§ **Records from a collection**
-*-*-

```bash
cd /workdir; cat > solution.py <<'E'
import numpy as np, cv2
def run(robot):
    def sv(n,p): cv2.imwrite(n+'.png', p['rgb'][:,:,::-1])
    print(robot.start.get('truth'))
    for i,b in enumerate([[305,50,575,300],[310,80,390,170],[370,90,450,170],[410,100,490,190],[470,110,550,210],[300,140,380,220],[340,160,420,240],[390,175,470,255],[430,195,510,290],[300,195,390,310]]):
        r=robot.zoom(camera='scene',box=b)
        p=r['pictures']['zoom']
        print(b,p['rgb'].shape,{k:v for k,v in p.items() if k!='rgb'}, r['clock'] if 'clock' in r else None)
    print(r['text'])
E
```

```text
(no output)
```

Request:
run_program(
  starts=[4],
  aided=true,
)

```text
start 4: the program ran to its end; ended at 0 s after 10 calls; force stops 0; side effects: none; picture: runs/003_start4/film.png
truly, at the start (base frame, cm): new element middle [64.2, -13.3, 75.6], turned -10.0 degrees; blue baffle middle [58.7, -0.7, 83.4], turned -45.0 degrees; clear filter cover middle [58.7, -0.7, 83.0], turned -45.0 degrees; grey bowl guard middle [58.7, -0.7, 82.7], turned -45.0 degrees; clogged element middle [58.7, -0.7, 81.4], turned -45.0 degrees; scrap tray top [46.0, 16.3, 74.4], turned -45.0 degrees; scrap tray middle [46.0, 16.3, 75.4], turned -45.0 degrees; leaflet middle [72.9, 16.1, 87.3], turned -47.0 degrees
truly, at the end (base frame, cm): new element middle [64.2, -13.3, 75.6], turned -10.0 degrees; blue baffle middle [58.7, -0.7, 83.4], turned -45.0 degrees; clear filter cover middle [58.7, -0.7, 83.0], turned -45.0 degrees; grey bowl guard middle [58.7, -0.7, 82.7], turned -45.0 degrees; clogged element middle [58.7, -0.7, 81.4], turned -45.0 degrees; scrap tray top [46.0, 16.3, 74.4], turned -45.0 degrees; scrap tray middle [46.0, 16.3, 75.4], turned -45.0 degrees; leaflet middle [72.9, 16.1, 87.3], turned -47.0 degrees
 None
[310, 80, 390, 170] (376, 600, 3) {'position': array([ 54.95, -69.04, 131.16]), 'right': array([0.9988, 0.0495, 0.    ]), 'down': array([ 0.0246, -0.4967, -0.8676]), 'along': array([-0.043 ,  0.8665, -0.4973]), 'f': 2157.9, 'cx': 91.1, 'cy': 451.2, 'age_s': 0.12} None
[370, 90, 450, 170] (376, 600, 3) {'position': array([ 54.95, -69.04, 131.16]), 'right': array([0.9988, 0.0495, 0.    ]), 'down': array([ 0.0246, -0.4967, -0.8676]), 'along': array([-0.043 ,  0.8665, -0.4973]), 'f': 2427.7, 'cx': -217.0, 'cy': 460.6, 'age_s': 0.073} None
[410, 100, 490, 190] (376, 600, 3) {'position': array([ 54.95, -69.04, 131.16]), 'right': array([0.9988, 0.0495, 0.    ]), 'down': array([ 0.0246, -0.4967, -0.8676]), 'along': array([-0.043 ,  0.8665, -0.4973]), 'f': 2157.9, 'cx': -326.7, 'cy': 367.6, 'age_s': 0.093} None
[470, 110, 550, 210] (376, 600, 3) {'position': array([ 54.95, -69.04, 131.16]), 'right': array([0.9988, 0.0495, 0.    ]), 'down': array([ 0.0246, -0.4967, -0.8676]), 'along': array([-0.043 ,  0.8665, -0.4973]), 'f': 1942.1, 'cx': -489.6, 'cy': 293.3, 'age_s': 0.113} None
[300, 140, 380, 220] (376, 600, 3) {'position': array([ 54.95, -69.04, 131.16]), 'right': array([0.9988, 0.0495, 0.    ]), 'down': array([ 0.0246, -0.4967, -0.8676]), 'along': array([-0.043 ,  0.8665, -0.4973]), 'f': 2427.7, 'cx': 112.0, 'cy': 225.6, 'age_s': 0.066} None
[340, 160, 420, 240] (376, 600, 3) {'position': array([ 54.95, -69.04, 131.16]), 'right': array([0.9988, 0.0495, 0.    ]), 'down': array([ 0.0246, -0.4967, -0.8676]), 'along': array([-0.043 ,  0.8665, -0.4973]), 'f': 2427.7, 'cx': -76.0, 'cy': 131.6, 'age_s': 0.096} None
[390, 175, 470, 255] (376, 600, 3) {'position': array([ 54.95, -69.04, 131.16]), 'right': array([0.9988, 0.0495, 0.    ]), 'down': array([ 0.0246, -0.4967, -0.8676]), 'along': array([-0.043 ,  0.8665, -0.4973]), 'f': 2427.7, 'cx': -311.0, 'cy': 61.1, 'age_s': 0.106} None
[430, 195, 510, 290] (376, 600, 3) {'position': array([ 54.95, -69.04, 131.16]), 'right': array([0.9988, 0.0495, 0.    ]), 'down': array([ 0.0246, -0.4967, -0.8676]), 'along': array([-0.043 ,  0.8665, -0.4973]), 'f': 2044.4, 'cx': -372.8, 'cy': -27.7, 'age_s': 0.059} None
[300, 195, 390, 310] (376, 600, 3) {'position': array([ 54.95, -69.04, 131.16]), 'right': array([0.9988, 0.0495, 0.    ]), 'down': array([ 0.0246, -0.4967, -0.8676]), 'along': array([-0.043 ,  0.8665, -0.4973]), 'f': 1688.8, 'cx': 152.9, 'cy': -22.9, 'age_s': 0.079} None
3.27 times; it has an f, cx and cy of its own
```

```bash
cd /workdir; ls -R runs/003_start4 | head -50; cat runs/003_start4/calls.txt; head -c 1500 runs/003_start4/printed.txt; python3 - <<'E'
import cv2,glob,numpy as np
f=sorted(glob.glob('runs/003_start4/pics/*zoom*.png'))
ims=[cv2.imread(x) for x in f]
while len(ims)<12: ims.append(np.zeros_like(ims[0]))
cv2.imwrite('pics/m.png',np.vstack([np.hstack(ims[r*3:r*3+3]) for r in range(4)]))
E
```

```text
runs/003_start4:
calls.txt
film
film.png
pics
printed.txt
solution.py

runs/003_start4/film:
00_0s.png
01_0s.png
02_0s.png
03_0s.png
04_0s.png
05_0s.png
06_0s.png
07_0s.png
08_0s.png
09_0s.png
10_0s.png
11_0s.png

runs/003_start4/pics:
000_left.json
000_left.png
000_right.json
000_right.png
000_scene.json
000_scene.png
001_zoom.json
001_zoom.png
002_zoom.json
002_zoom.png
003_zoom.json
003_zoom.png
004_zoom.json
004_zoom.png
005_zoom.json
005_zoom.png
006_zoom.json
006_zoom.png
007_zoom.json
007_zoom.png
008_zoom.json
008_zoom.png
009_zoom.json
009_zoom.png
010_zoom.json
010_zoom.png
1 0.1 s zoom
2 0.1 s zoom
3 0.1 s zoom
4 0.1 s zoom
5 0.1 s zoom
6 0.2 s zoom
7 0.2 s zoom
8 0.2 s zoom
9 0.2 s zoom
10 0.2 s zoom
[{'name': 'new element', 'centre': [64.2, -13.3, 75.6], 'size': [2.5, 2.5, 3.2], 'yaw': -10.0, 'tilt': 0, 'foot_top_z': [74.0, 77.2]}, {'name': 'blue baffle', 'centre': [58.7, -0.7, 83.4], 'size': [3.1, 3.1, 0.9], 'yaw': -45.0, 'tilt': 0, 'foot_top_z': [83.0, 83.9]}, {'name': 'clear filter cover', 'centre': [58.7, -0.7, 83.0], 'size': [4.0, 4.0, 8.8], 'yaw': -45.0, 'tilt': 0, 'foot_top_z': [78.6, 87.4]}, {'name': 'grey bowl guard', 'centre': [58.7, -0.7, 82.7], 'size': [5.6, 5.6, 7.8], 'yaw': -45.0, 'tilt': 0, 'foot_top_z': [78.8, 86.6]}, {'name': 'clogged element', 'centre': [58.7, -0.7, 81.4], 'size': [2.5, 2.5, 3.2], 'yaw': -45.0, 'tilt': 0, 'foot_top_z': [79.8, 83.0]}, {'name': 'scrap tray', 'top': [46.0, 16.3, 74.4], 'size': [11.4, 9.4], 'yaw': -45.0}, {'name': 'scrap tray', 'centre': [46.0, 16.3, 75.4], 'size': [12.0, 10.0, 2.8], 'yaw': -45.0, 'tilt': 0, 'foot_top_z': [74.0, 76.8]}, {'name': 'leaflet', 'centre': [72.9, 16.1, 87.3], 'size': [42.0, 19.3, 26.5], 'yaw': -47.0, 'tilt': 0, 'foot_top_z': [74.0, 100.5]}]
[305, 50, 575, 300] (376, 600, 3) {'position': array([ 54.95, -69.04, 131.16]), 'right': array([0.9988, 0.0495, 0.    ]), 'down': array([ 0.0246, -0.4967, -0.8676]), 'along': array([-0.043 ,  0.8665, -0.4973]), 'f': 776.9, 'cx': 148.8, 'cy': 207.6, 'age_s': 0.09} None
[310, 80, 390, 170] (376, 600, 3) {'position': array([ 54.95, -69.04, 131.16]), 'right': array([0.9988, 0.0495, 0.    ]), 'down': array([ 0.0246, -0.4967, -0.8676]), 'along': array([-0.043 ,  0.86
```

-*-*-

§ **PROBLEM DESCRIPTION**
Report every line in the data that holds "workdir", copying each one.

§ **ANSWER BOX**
cd /workdir; cat > solution.py <<'E'
cd /workdir; ls -R runs/003_start4 | head -50; cat runs/003_start4/calls.txt; head -c 1500 runs/003_start4/printed.txt; python3 - <<'E'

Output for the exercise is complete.